Cars remain a fantastic benefit of employment and Tusker has seen over fifteen new schemes launch since the tax treatment was clarified in the Autumn Statement.

Myth #7: Only ULEVs will be available from now on

The savings for ULEVs are greater under salary sacrifice in the new rules, but drivers can continue to choose from thousands of makes and models. These will see you make varying savings depending on personal circumstances and the CO2 rating for the vehicle.

Myth #8: Salary sacrifice will be abolished in 2021 so it’s not a long-term solution

The 2021 date has caused confusion but this simply refers to when the rules will apply to renewals of existing schemes. The government has always applied a ‘grandfather clause’ to tax rules in order to maintain the status quo for existing contracts.

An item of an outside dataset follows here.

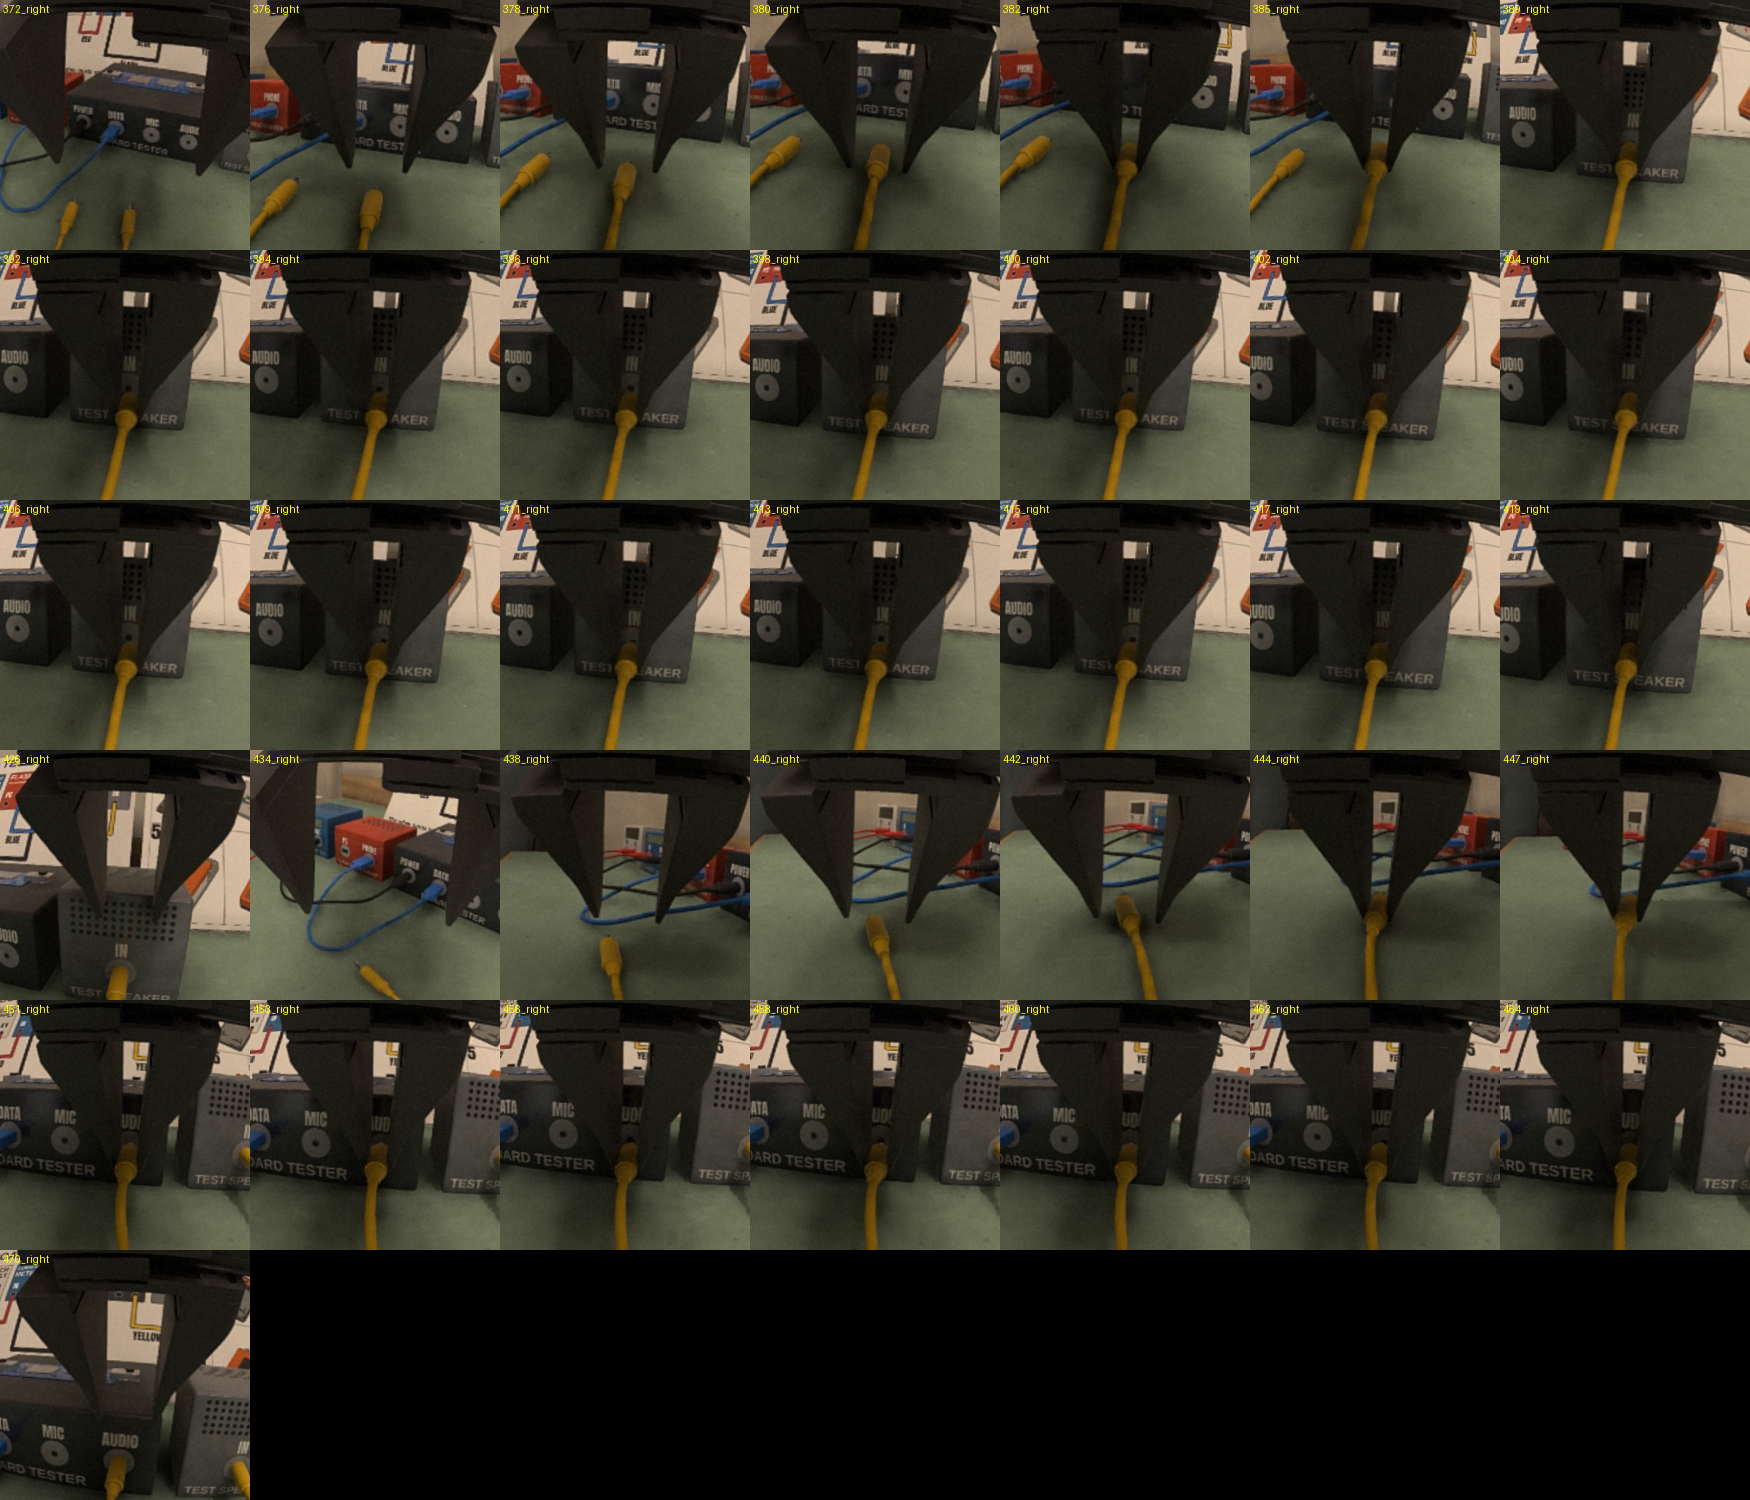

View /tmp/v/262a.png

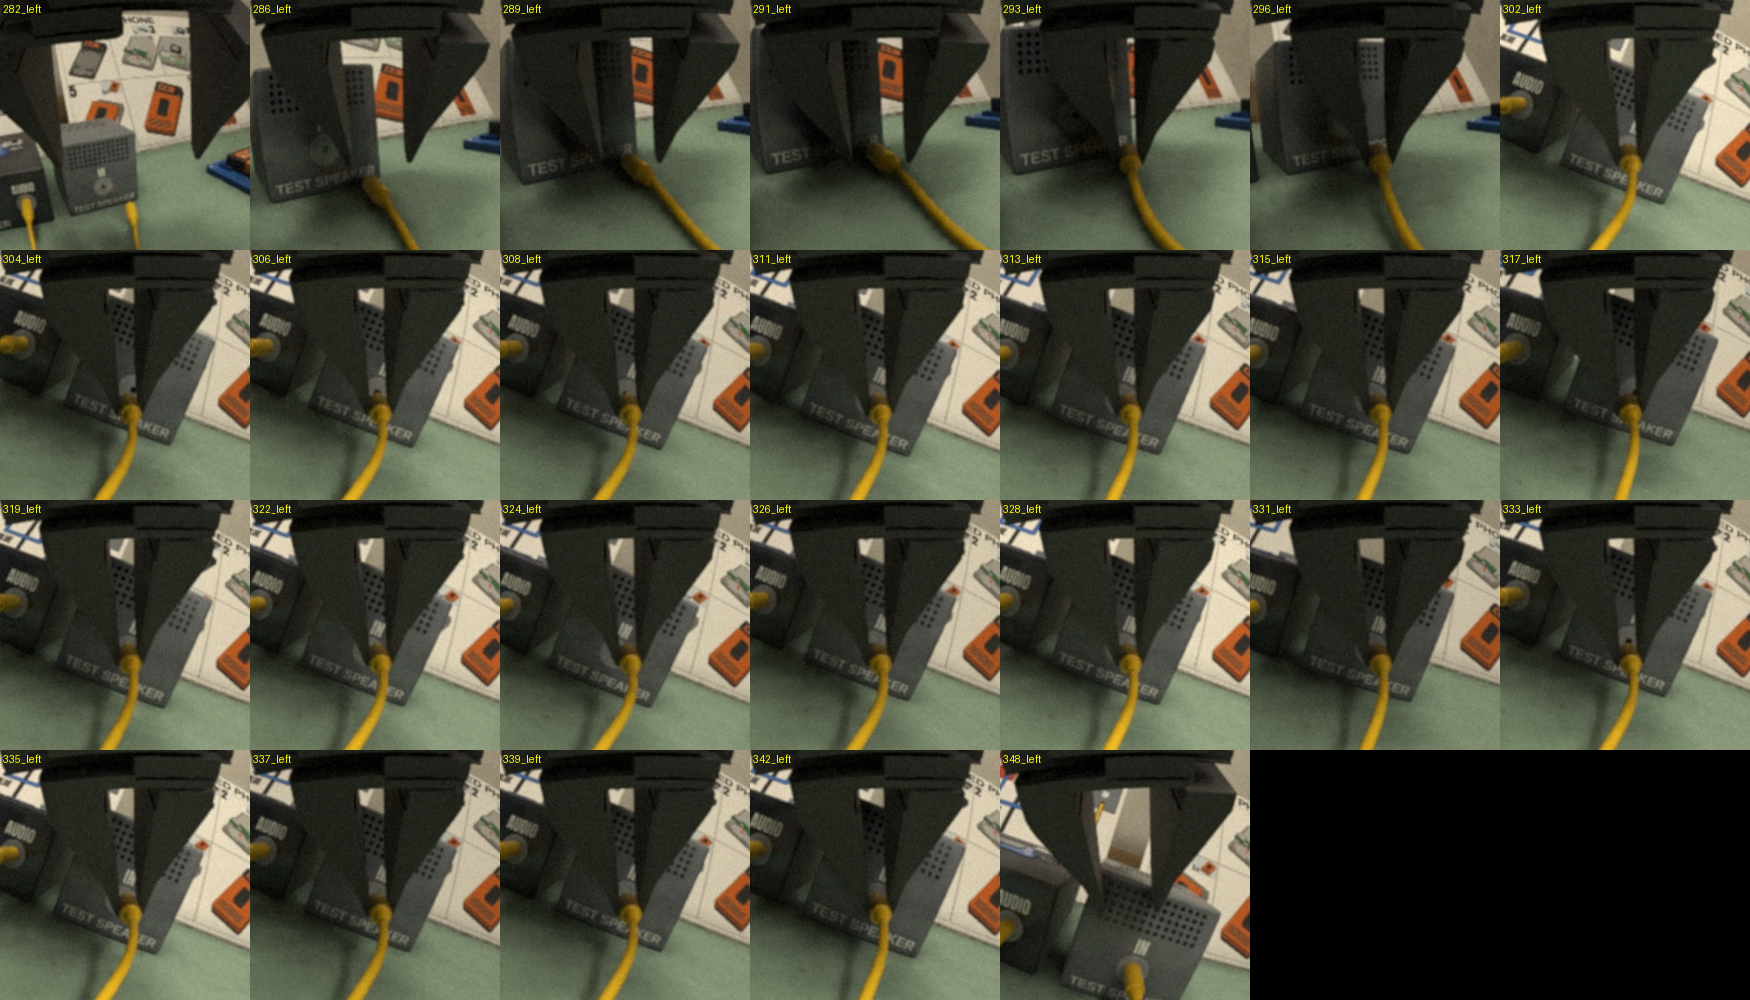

Myth #9: All employers will stop making pension contribution savings

Where applicable pension contribution savings remain as they are not affected by the changes.

Myth #10: Renewals will be affected immediately by the new rules

All orders with contracts signed before April 6th 2017 will be treated under current rules. Only orders or renewals signed after then will be treated under the new rules. In this regard, there is no better time to order a new car.

Commenting on these myths, David Hosking, CEO of Tusker, said: “There were many rumours about what was going to happen to salary sacrifice before the Autumn Statement and almost all of them turned out to be completely wrong.

“The government confirmed that employee car schemes can continue as a benefit of employment, and that they will be treated differently to other salary sacrifice benefits.

“Now that we have all the facts about the changes we can dispel the false rumours and assist employers in offering what for most, will continue to be the highest valued employee benefit. It’s safe to say that reports of the death of salary sacrifice have been greatly exaggerated.”